Journal of Liver

Intricacies and Significance of Hepatic Copper Transporter CTR1

Michal Darius^* Department of Health Sciences, University of L'Aquila, L'Aquila, Italy
^*Correspondence: Michal Darius, Department of Health Sciences, University of L'Aquila, L'Aquila, Italy, Email:

Received: 21-Aug-2023, Manuscript No. JLR-23-23555; Editor assigned: 23-Aug-2023, Pre QC No. JLR-23-23555(PQ); Reviewed: 14-Sep-2023, QC No. JLR-23-23555; Revised: 21-Sep-2023, Manuscript No. JLR-23-23555(R); Published: 28-Sep-2023, DOI: 10.35248/2167-0889.23.12.197

Description

Hepatic copper transport is the process of moving copper from the blood into the liver and from the liver into the bile. Copper is an essential trace element that is involved in various biological functions, such as energy production, iron metabolism, antioxidant defense, and neurotransmission. However, excess copper can be toxic and cause oxidative stress, cellular damage, and inflammation. Therefore, hepatic copper transport is important for maintaining copper homeostasis and preventing copper overload. The first step of hepatic copper transport is the uptake of copper from the blood into the hepatocytes, the main functional cells of the liver. Copper in the blood is mostly bound to Ceruloplasmin (CP), a copper-containing enzyme that oxidizes ferrous iron to ferric iron for incorporation into transferrin. A small fraction of copper is bound to albumin or transcuprein, low-affinity copper-binding proteins that deliver copper to tissues that need it. The uptake of copper into hepatocytes is mediated by a membrane protein called CTR1 (copper transporter) which belongs to the solute carrier family. CTR1 is a high-affinity copper transporter that forms a homotrimeric channel on the plasma membrane and transports both cuprous and cupric ions into the cell. CTR1 expression is regulated by cellular copper levels, with higher expression under copper deficiency and lower expression under copper excess. After entering into hepatocytes, copper is not free in the cytosol but bound to specialized proteins called metallochaperones, which shuttle copper to its destination molecules. There are three main metallochaperones in hepatocytes:

• ATOX1 (antioxidant 1),

• CCS (copper chaperone for superoxide dismutase), and

• COX17 (copper chaperone for cytochrome c oxidase)

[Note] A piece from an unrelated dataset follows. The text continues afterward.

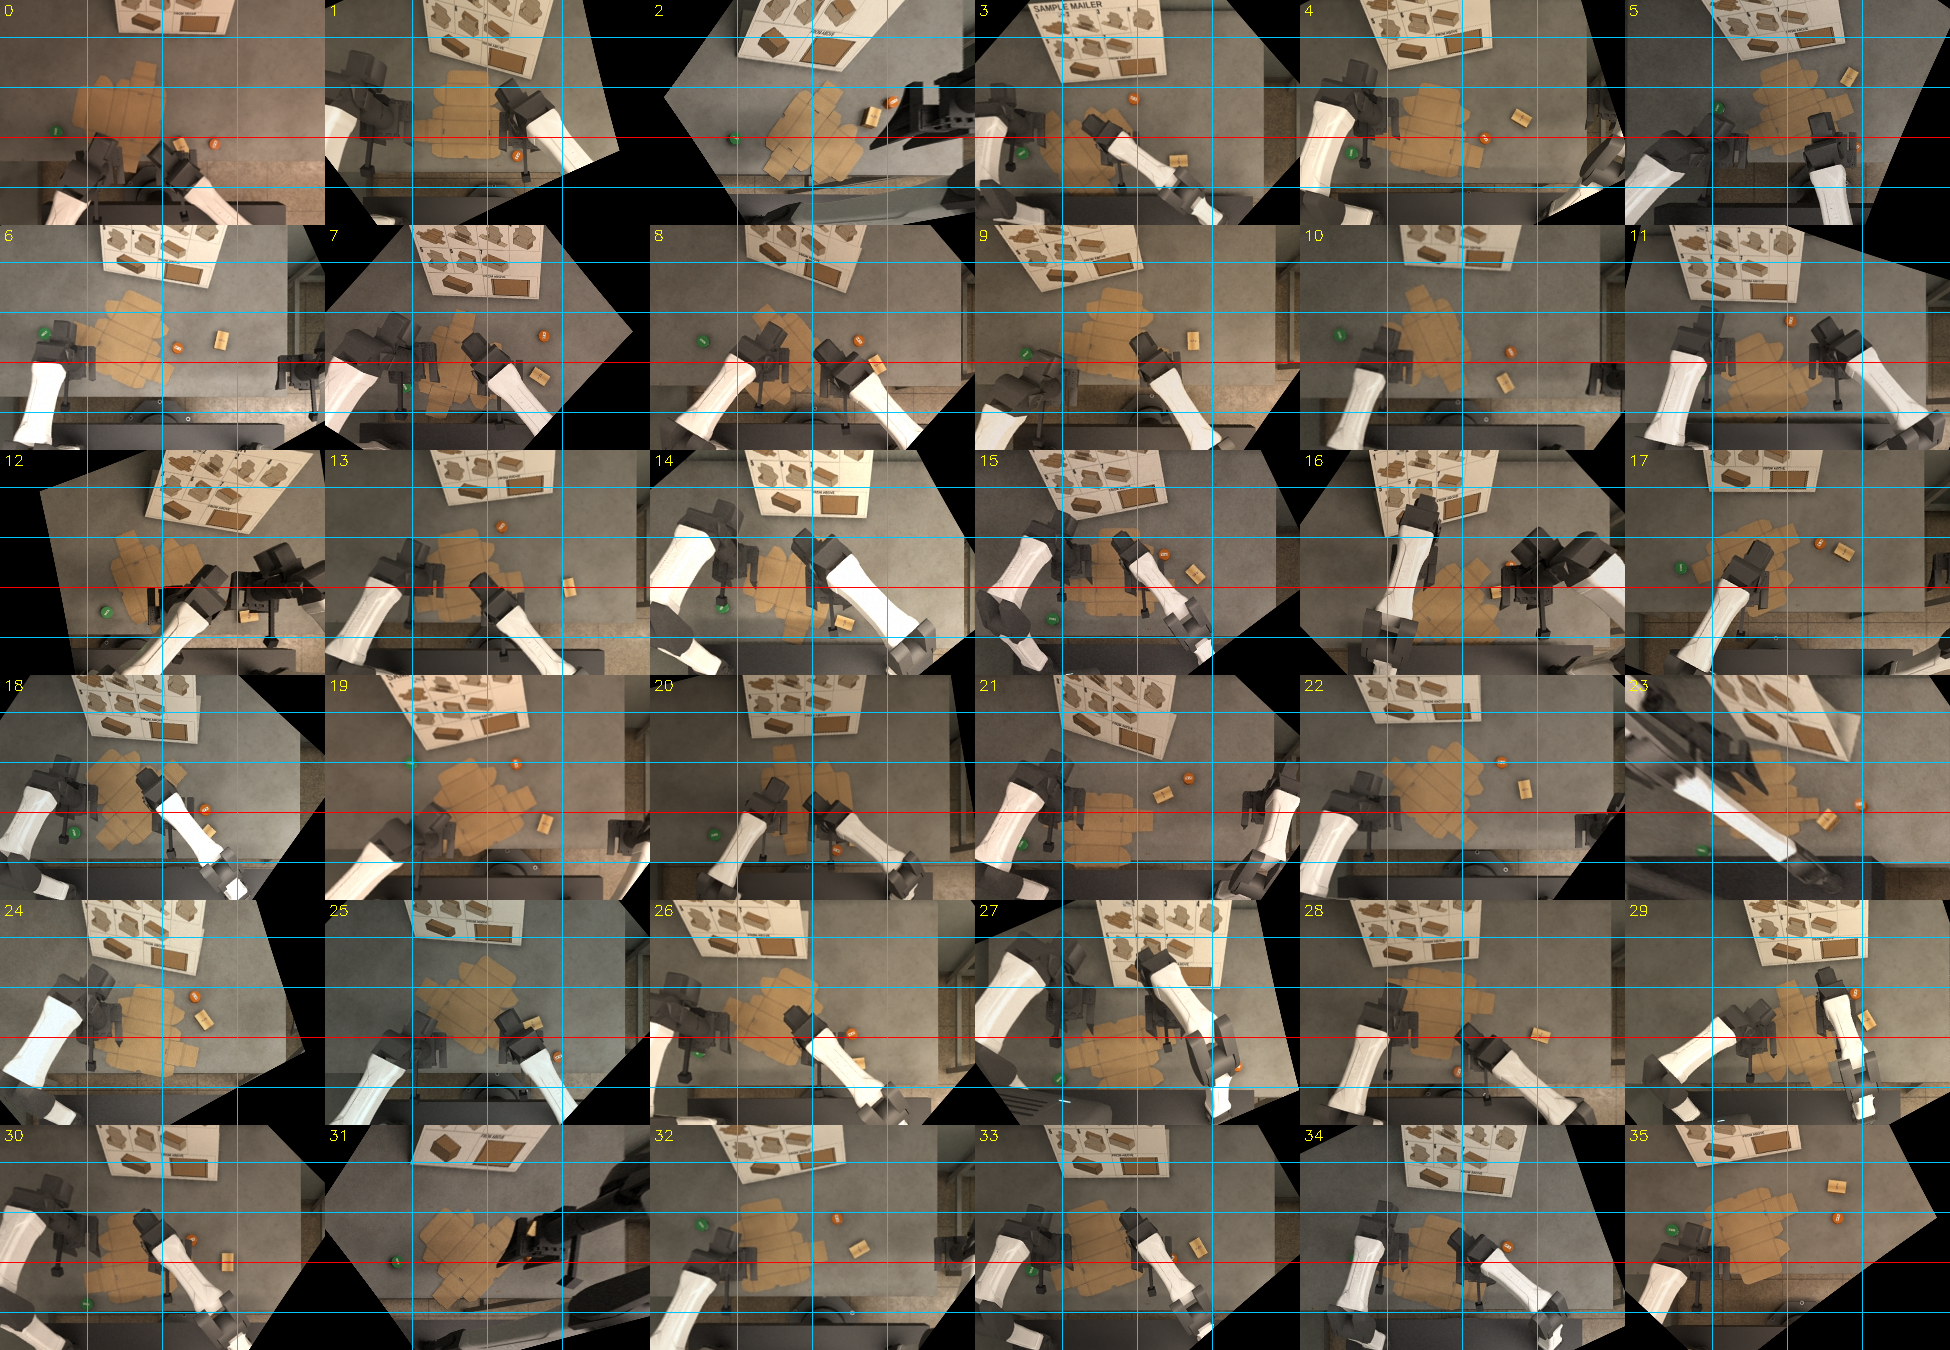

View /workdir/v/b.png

ATOX1 is responsible for delivering copper to the Trans-Golgi Network (TGN), where two copper-transporting ATPases reside: ATP7A and ATP7B. These ATPases are members of the P-type ATPase family that use ATP hydrolysis to transport metal ions across membranes. ATP7A and ATP7B have similar domain structures, consisting of six transmembrane segments, a large cytoplasmic loop with six Metal-Binding Domains (MBDs), andan ATP-Binding Domain (ATPase) at the C-terminus. ATP7Aand ATP7B have different functions and distributions in hepatocytes. ATP7A is mainly located in the TGN and mediates the incorporation of copper into CP and other secretory proteins, such as hephaestin and lysyl oxidase. ATP7A also transports excess copper out of the cell via transcytosis or exocytosis. ATP7B is normally located in the TGN as well, but it can relocate to vesicular compartments or the canalicular membrane (the apical membrane of hepatocytes that faces the bile duct) when cellular copper levels increase. ATP7B mediates the export of excess copper into the bile by loading it onto metallothioneins (MTs), low-molecular-weight cysteine-rich proteins that bind various metals with high affinity. CCS is responsible for delivering copper to SOD1 (superoxide dismutase, cytosolic enzyme that converts superoxide radicals to hydrogen peroxide and oxygen. SOD1 requires one atom of copper and one atom of zinc for its catalytic activity. CCS binds both metals and transfers them to SOD1 in a sequential manner. COX17 is responsible for delivering copper to COX (cytochrome c oxidase), a mitochondrial enzyme that transfers electrons from cytochrome c to oxygen as part of the respiratory chain. COX requires two atoms of copper for its catalytic activity: one in subunit I (COX1) and one in subunit II (COX2). COX17 binds one atom of copper and transfers it to SCO1 or SCO2, two proteins that facilitate the insertion of copper into COX subunits.

Conclusion

The final step of hepatic copper transport is the excretion of excess copper from hepatocytes into bile. This step is critical for maintaining whole-body copper balance, as biliary excretion accounts for about 98% of total copper elimination. The main protein involved in this step is ATP7B, which interacts with COMMD1 (copper metabolism MURR1 domain-containing, protein that regulates intracellular trafficking and stability of ATP7B. COMMD1 facilitates the translocation of ATP7B from the TGN to vesicular compartments or the canalicular membrane when cellular copper levels are high. In these locations, ATP7B loads excess copper onto MTs, which are thensecreted into bile. MTs can bind up to seven atoms of copper per molecule and protect the bile duct from copperinduced damage.